Il rompete le righe sconcerta i vertici dell’esercito, sgomenta gli alleati. E divide il Governo. «La presenza dei nostri militari in Afghanistan è imprescindibile. Lasceremo il Paese solo quando saranno garantite le condizioni di sicurezza», puntualizza il ministro della Difesa, Ignazio La Russa. «Torneremo indietro – aggiunge il ministro della Difesa – quando avremmo concluso l’obiettivo della missione che è dare all’Afghanistan la possibilità di gestire autonomamente il territorio, consentendo condizioni di sicurezza non solo in Afghanistan, ma anche per quella parte del mondo che vuole combattere il terrorismo. L’esatto opposto di quanto esternato dal Senatur. La Russa s’avventura in una riflessione psicoanalitica: ritirare le truppe italiane dall’Afghanistan? «Se pensassimo da papà, come ha fatto Bossi, questo sarebbe il primo sentimento. Ma se parliamo da ministri sappiamo che quello che stanno facendo i nostri ragazzi in Afghanistan è un compito importante,imprescindibile, irrinunciabile», dice il titolare della Difesa.

In trincea scende anche Renato Brunetta: «In Afghanistan si gioca anche la nostra libertà», ecco perché «non sono affatto d’accordo con il collega Bossi», dichiara il ministro della Pubblica Amministrazione.

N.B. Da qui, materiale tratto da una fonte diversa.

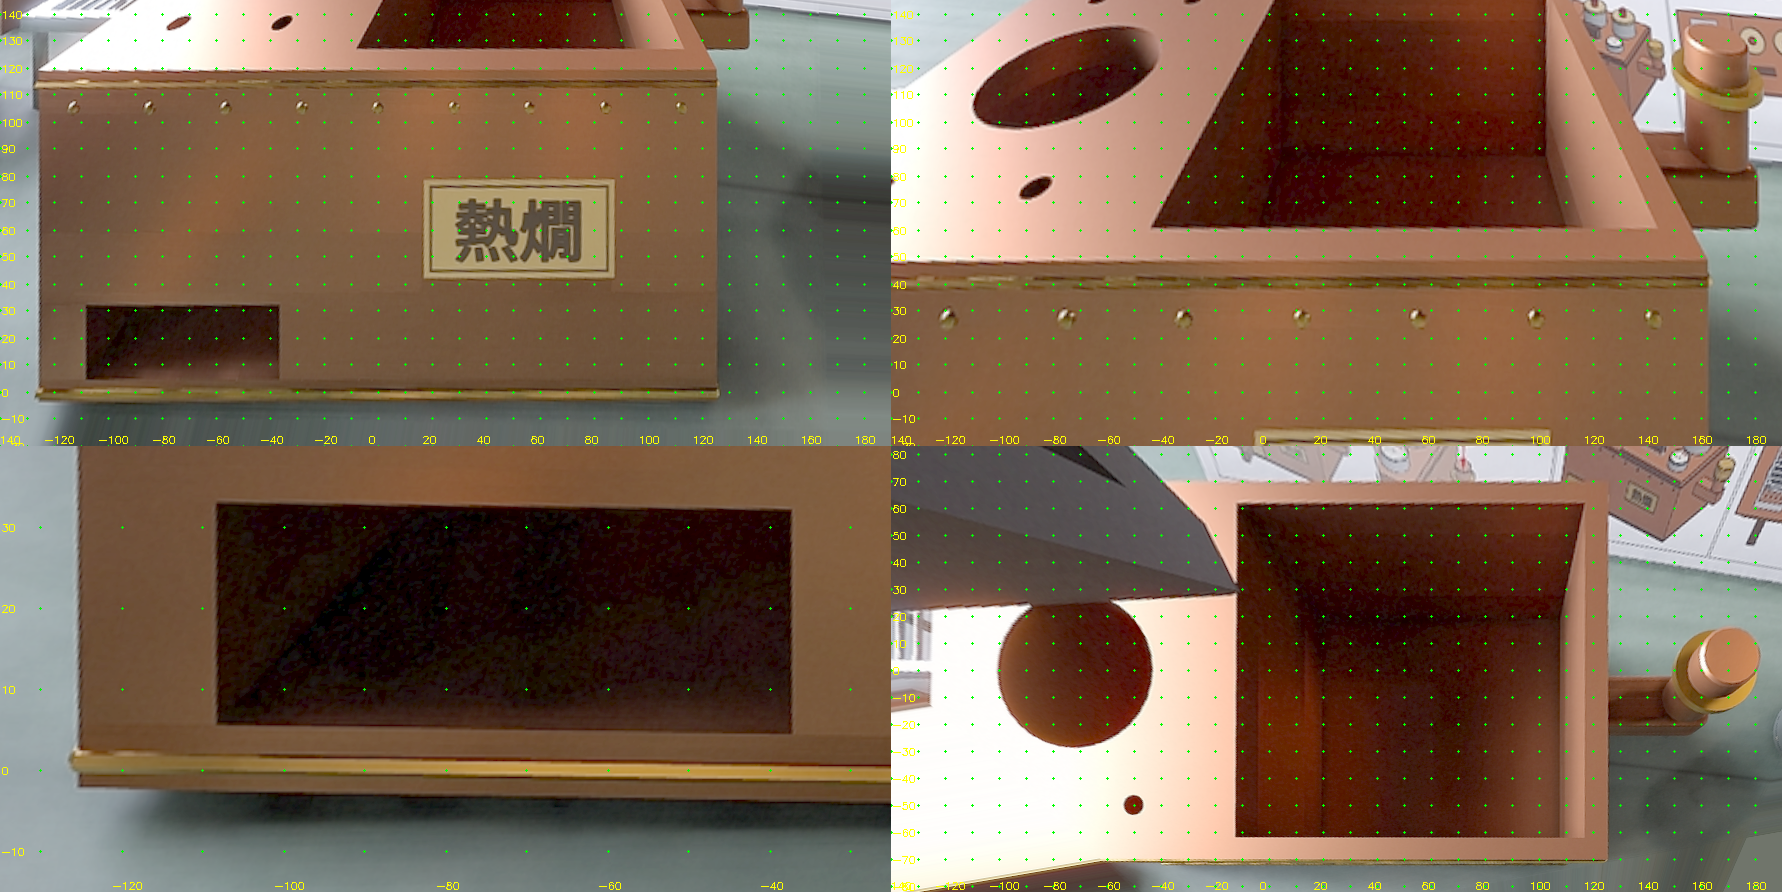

Silente il titolare della Farnesina. Ma Franco Frattini aveva consegnato il suo bellicoso pensiero al Corriere della Sera: contro quella che «è visibilmente un’escalation», «aumenteremo i Predator e la copertura dei Tornado, in funzione non solo di ricognizione, ma anche di vera e propria copertura», afferma il ministro degli Esteri. Rafforzare la nostra presenza sul campo (e in cielo). L’esatto opposto di quanto sostenuto dal ministro Bossi.

Non è ministro, ma nella disputa imbarazzante non poteva mancare la voce di Maurizio Gasparri: «La missione in Afghanistan che si sta rivelando, come purtroppo abbiamo sempre immaginato, densa di rischi e di pericoli, non può essere messa in alcun modo in discussione», sentenzia il presidente del gruppo Pdl al Senato, sostenuto da Italo Bocchino, vice presidente dei deputati del Pdl. «I ragazzi italiani che ogni giorno rischiano la vita hanno diritto di vedere dei ministri che non litigano tra di loro; di sentirsi coperti da un Governo che, nell’ambito del mandato parlamentare, li tutela», osserva il segretario del Pd, Dario Franceschini. Parla Bossi. Lo contesta La Russa. Rinfocola Frattini. Si schiera Brunetta. Nel caos afghano in cui precipita il Governo, si staglia un silenzio pesante. Quello del presidente del Consiglio.

Qualcuno avrà informato il Cavaliere dell’uscita del ministro-papà?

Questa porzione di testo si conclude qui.